FOOL: Why, to put’s head in, not to give it away to his daughters and leave his horns without a case.
LEAR: I will forget my nature: so kind a father!
FOOL: The reason why the seven stars are no more than seven is a pretty reason.
LEAR: Because they are not eight.
FOOL: Yes indeed, thou wouldst make a good fool.
LEAR: To take’t again by force—monster ingratitude!
FOOL: If thou wert my fool, nuncle, I’d have thee beaten for being old before thy time.
LEAR: How’s that?
FOOL: Thou shouldst not have been old till thou hadst been wise.
LEAR: O let me not be mad, not mad, sweet heaven! I would not be mad. Keep me in temper, I would not be mad.


Although Kline and Goodwin’s duets are brilliant, the production, directed by James Lapine, does not help us get a grip on the play as a whole. We care little about Goneril’s and Regan’s struggles, and we barely notice Cordelia (Kristen Bush) and her steady effort to counteract her sisters’ capitalist greed with a kind of humane socialism. Lapine is right to bring Lear’s relationship with the Fool to the forefront of the play: Kline’s strengths lie in the delicate, the quiet, and the intimate moments, not in Lear’s more bombastic scenes. But, by relegating the various subplots to the margins, Lapine turns most of the other characters into mere figures in a shadow play. (This may be just as well in the case of the Earl of Gloucester’s bastard son, Edmund—played by Logan Marshall-Green—and his quest to destroy his brother and his father; Marshall-Green is a perfectly amiable young actor, but he lacks the severity of intention, the nefarious gravity of one who resides between resentment and anarchy.)


As every actor knows, Shakespeare wrote for the performer. In order to do justice to his plays, the actor must trust not only that he will be supported by the language but that he will find a measure of freedom in it. If the actors feel free, the director has done his work. Lapine, however, seems less like a director than like a manager. These actors work hard, but most of them move about the stage as if they were hemmed in by the weight of the text rather than liberated by it.
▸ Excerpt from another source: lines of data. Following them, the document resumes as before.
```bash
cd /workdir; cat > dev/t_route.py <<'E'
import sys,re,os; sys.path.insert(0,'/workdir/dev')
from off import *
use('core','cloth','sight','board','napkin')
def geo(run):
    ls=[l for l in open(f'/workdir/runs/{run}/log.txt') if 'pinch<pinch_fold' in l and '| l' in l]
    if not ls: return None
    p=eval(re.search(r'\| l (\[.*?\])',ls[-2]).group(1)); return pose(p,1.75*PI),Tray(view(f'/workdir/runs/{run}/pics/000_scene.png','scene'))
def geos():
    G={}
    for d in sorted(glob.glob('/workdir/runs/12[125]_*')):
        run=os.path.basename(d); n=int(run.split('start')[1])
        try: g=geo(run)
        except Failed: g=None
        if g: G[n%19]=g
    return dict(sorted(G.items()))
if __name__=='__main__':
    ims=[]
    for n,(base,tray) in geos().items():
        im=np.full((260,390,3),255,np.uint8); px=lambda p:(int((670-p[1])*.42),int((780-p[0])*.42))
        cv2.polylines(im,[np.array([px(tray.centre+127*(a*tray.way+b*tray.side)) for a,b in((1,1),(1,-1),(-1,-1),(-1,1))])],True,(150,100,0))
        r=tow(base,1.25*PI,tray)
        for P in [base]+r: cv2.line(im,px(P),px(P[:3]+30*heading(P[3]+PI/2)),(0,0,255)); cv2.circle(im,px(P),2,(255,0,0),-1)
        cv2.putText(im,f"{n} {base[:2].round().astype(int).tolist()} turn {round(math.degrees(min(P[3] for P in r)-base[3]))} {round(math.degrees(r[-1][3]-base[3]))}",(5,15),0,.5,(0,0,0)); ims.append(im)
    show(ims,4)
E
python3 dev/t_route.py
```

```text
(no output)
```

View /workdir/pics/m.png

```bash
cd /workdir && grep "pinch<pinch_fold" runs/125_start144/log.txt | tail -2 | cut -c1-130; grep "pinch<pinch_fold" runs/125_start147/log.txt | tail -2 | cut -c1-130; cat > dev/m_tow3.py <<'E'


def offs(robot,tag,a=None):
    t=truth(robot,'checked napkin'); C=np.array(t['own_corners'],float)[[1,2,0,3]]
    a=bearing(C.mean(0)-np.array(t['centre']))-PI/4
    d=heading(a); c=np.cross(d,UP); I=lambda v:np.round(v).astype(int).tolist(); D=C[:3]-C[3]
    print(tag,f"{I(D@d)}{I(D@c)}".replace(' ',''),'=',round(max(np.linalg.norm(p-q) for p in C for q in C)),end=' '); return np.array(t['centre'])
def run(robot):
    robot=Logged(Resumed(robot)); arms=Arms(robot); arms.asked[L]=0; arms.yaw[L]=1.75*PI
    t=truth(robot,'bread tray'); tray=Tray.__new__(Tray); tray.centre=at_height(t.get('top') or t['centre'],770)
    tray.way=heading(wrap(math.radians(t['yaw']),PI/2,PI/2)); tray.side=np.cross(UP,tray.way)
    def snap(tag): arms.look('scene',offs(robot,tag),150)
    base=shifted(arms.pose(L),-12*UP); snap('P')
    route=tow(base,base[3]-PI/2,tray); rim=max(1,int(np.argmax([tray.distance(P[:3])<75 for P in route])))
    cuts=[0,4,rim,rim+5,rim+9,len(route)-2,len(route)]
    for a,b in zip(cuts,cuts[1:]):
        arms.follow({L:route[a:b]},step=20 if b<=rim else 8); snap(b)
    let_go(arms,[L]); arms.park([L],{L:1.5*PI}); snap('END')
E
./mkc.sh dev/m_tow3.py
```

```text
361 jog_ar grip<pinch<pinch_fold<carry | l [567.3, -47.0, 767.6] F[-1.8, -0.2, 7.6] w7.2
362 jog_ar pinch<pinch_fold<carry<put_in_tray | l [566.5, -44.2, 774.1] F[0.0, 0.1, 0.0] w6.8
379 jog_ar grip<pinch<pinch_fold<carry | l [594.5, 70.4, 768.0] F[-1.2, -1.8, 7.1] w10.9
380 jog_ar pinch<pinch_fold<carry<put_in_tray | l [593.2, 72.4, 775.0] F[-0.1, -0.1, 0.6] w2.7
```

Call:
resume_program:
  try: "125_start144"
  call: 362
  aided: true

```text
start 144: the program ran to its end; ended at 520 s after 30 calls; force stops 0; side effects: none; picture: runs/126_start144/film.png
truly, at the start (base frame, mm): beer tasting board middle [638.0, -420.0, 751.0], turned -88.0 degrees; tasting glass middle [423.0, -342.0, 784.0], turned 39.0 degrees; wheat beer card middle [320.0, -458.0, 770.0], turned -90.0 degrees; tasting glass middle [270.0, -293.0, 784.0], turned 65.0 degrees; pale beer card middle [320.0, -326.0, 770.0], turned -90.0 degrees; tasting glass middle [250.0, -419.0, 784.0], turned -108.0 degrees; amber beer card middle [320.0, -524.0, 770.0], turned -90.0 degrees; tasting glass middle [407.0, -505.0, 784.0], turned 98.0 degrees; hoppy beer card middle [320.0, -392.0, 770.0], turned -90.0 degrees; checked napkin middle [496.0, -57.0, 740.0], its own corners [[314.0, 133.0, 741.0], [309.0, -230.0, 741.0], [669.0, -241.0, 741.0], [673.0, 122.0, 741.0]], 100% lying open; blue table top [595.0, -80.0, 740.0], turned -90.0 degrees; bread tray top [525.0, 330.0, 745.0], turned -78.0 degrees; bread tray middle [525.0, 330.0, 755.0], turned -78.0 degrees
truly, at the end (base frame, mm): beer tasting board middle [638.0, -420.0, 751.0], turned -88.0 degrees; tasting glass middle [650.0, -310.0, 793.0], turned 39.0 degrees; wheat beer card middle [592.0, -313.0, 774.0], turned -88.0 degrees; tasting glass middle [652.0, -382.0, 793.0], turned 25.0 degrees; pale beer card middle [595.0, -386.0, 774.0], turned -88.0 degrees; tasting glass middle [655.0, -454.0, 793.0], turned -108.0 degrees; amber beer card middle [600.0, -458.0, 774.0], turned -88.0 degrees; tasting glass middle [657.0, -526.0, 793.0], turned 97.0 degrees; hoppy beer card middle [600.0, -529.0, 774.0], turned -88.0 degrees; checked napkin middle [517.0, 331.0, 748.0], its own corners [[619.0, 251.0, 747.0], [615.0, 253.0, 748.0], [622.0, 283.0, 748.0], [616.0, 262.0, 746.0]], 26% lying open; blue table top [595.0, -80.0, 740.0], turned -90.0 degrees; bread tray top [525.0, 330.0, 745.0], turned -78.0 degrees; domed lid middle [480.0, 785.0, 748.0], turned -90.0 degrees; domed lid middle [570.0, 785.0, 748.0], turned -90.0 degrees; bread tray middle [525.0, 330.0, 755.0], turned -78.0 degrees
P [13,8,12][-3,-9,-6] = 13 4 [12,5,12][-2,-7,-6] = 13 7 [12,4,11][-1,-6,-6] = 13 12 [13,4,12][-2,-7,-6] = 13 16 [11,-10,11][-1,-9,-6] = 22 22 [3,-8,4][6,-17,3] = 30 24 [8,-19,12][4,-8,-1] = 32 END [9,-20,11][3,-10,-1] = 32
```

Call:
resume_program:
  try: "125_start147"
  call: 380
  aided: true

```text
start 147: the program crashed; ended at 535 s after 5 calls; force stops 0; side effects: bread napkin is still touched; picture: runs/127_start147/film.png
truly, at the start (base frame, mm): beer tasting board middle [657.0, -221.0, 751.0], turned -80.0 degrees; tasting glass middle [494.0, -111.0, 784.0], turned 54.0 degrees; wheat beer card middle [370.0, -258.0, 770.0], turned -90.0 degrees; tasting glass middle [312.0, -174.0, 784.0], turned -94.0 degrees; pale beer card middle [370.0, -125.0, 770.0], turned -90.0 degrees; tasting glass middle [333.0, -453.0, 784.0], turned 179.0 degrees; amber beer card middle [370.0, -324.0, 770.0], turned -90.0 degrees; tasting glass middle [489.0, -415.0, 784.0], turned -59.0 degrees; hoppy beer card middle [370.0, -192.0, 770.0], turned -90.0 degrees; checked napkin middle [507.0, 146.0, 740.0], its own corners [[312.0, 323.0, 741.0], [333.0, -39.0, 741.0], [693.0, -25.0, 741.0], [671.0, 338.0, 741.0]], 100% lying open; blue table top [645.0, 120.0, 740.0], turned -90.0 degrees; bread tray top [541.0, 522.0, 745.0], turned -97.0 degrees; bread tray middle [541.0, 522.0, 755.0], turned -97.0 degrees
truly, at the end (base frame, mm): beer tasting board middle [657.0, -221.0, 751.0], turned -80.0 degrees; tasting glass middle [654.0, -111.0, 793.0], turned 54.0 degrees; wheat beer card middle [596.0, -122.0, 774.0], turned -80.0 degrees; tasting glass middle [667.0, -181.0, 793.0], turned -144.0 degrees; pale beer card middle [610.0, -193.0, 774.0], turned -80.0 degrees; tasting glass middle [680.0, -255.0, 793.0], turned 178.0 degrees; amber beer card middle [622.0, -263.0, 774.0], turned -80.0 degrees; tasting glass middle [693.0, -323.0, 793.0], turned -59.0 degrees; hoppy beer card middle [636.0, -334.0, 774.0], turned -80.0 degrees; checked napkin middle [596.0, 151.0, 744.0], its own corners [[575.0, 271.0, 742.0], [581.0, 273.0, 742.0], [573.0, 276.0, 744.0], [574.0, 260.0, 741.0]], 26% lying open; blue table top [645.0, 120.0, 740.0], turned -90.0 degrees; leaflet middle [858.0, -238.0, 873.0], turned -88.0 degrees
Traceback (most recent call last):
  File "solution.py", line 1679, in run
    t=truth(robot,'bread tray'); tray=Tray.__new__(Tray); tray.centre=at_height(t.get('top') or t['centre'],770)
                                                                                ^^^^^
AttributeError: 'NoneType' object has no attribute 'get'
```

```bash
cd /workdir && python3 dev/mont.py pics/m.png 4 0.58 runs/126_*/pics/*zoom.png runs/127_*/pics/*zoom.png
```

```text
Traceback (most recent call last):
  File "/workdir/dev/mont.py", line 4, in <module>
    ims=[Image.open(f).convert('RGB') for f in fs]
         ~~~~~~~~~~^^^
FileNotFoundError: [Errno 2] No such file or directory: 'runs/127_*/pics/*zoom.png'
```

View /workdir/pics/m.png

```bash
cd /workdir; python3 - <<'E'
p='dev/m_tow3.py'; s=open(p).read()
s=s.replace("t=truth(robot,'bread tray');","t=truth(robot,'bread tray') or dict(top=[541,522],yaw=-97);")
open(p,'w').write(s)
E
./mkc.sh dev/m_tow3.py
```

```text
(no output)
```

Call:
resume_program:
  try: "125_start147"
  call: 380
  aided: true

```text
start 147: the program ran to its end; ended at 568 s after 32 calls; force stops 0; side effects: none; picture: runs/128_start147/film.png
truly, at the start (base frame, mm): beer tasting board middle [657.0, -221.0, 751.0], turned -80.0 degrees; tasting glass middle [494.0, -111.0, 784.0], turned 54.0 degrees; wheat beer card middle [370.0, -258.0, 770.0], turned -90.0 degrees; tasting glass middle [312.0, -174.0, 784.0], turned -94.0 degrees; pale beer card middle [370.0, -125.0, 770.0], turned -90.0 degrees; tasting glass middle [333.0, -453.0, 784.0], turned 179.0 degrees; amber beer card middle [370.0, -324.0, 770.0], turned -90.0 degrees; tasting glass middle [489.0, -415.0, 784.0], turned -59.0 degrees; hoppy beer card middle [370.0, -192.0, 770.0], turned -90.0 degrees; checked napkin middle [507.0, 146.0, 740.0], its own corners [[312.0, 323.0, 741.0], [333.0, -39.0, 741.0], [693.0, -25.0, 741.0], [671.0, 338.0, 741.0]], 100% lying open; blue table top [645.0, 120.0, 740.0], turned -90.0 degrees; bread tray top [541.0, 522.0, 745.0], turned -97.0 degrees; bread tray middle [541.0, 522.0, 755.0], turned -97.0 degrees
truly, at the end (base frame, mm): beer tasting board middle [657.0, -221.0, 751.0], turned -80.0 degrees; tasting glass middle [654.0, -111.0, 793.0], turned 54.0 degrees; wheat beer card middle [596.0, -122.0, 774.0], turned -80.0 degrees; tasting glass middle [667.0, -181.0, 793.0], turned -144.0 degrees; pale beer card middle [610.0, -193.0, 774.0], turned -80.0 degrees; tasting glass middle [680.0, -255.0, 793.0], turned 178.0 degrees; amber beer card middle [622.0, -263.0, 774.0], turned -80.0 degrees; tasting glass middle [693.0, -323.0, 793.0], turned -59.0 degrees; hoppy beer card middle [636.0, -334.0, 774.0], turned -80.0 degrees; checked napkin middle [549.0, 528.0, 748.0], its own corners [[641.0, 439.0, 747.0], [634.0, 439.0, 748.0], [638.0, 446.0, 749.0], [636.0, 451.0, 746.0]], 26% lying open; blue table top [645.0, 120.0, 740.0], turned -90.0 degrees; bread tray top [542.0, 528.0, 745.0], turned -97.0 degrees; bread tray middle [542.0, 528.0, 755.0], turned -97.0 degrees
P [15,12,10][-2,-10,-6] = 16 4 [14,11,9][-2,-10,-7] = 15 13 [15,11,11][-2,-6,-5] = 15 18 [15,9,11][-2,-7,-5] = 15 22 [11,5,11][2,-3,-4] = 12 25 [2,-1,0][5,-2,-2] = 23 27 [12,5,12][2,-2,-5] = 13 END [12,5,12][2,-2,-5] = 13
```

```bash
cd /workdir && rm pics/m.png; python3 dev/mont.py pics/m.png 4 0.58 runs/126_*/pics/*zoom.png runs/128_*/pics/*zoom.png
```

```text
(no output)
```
The audience registers them almost entirely through Lear and the Fool’s reactions to them. Only Cerveris’s Kent seems to force himself into our consciousness, with his thrilling, bass-inflected voice. Known to most theatregoers as Sweeney Todd, in John Doyle’s 2005 production of Stephen Sondheim’s musical (Sondheim provided appropriate, if not particularly inspired, minimal music for this “Lear,” too), Cerveris has a devotion both to his own part as an exiled earl and to the other actors onstage. Using his deep voice like a shield, he tries to protect Kline’s Lear from the world; in his presence, the androgynous Kline becomes almost feminine.


Kline’s Lear is something to see, because he usurps the traditional reading of the role. While Alvin Epstein brought a scary, childlike stubbornness and anger to La MaMa’s rendition of the play last year, Kline does something altogether different and unexpected: he brings Lear down a notch. He makes his portrayal distinctly literary. He internalizes all the moments that other actors—Epstein included—have used for grandstanding. Even when he is caressing Cordelia’s dead body, Kline’s Lear doesn’t bellow out a “Howl, howl, howl, howl” of lament; he utters the word in a sad whisper of resignation. In that moment, he sounds almost like a flute muffled by a pillow. The pillow is his broken heart. Lear is a role that has challenged, defeated, and embraced great actors the world over. Here, Kline joins the pantheon.